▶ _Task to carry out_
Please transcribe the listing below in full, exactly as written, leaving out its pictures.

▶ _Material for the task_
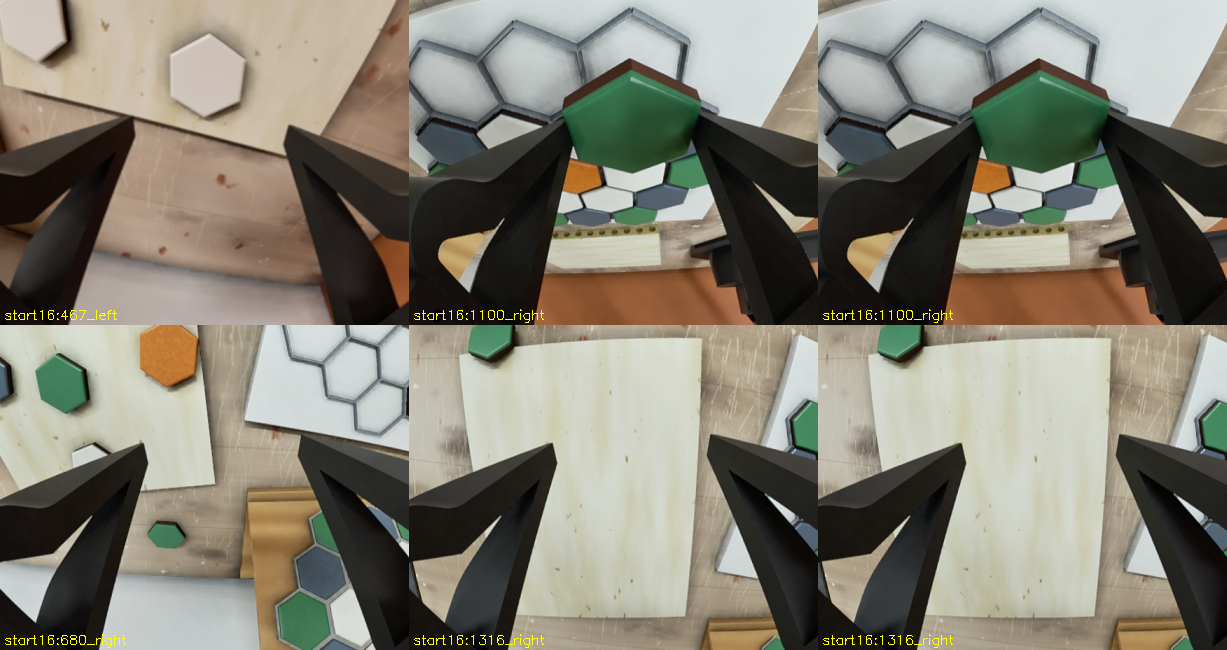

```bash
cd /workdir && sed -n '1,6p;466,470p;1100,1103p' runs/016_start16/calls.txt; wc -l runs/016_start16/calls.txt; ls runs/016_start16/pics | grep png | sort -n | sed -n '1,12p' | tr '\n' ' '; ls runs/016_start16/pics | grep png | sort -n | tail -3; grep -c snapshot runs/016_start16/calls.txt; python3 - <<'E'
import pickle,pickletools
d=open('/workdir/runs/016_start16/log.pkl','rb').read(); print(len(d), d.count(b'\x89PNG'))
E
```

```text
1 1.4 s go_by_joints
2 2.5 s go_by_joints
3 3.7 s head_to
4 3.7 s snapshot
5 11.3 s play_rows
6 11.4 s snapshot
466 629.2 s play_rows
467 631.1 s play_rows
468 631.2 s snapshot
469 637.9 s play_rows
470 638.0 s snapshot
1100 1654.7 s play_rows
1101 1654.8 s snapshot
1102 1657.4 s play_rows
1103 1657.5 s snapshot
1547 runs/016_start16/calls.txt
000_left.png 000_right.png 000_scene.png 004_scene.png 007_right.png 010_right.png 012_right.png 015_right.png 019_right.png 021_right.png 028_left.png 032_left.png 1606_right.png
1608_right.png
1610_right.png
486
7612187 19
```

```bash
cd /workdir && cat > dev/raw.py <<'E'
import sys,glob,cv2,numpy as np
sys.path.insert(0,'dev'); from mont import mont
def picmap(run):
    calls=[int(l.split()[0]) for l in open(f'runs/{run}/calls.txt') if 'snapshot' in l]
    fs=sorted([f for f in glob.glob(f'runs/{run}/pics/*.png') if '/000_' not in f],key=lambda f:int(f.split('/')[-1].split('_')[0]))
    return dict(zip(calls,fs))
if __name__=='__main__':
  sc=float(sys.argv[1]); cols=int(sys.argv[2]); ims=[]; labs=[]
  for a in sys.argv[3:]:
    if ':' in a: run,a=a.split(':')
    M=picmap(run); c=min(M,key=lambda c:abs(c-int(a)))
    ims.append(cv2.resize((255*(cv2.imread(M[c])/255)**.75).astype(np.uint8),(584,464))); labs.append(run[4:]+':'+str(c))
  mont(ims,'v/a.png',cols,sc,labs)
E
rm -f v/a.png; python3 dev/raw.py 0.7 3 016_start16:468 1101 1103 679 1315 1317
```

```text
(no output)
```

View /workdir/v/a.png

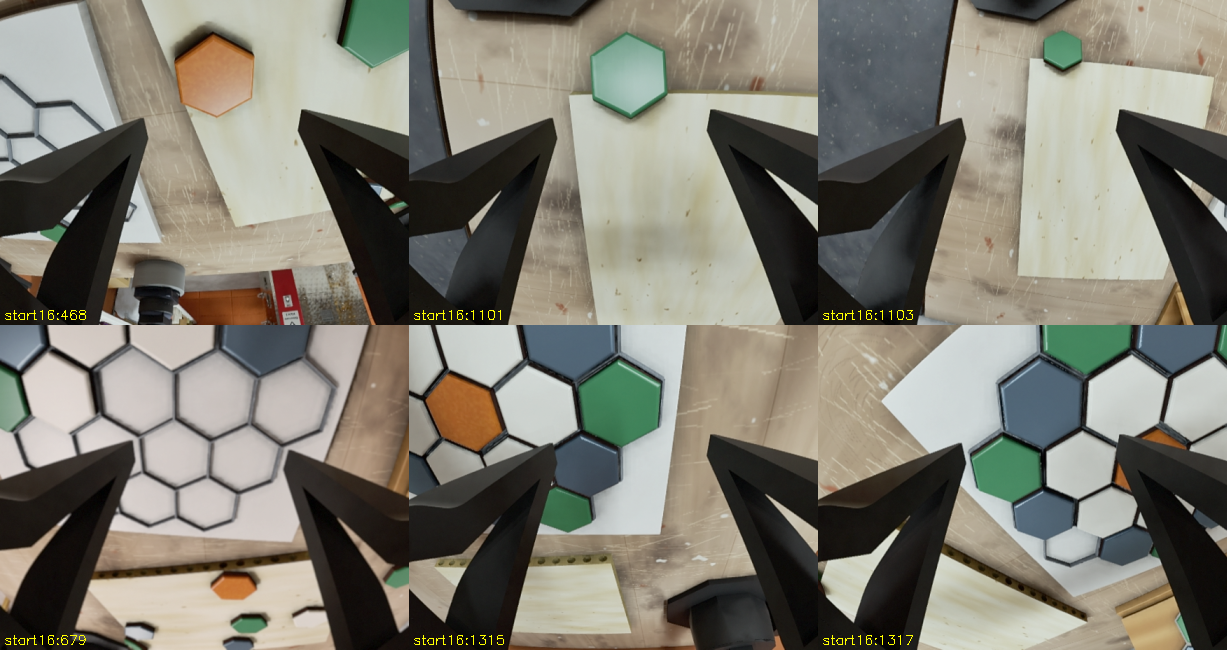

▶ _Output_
```bash
cd /workdir && sed -n '1,6p;466,470p;1100,1103p' runs/016_start16/calls.txt; wc -l runs/016_start16/calls.txt; ls runs/016_start16/pics | grep png | sort -n | sed -n '1,12p' | tr '\n' ' '; ls runs/016_start16/pics | grep png | sort -n | tail -3; grep -c snapshot runs/016_start16/calls.txt; python3 - <<'E'
import pickle,pickletools
d=open('/workdir/runs/016_start16/log.pkl','rb').read(); print(len(d), d.count(b'\x89PNG'))
E
```

```text
1 1.4 s go_by_joints
2 2.5 s go_by_joints
3 3.7 s head_to
4 3.7 s snapshot
5 11.3 s play_rows
6 11.4 s snapshot
466 629.2 s play_rows
467 631.1 s play_rows
468 631.2 s snapshot
469 637.9 s play_rows
470 638.0 s snapshot
1100 1654.7 s play_rows
1101 1654.8 s snapshot
1102 1657.4 s play_rows
1103 1657.5 s snapshot
1547 runs/016_start16/calls.txt
000_left.png 000_right.png 000_scene.png 004_scene.png 007_right.png 010_right.png 012_right.png 015_right.png 019_right.png 021_right.png 028_left.png 032_left.png 1606_right.png
1608_right.png
1610_right.png
486
7612187 19
```

```bash
cd /workdir && cat > dev/raw.py <<'E'
import sys,glob,cv2,numpy as np
sys.path.insert(0,'dev'); from mont import mont
def picmap(run):
    calls=[int(l.split()[0]) for l in open(f'runs/{run}/calls.txt') if 'snapshot' in l]
    fs=sorted([f for f in glob.glob(f'runs/{run}/pics/*.png') if '/000_' not in f],key=lambda f:int(f.split('/')[-1].split('_')[0]))
    return dict(zip(calls,fs))
if __name__=='__main__':
  sc=float(sys.argv[1]); cols=int(sys.argv[2]); ims=[]; labs=[]
  for a in sys.argv[3:]:
    if ':' in a: run,a=a.split(':')
    M=picmap(run); c=min(M,key=lambda c:abs(c-int(a)))
    ims.append(cv2.resize((255*(cv2.imread(M[c])/255)**.75).astype(np.uint8),(584,464))); labs.append(run[4:]+':'+str(c))
  mont(ims,'v/a.png',cols,sc,labs)
E
rm -f v/a.png; python3 dev/raw.py 0.7 3 016_start16:468 1101 1103 679 1315 1317
```

```text
(no output)
```

View /workdir/v/a.png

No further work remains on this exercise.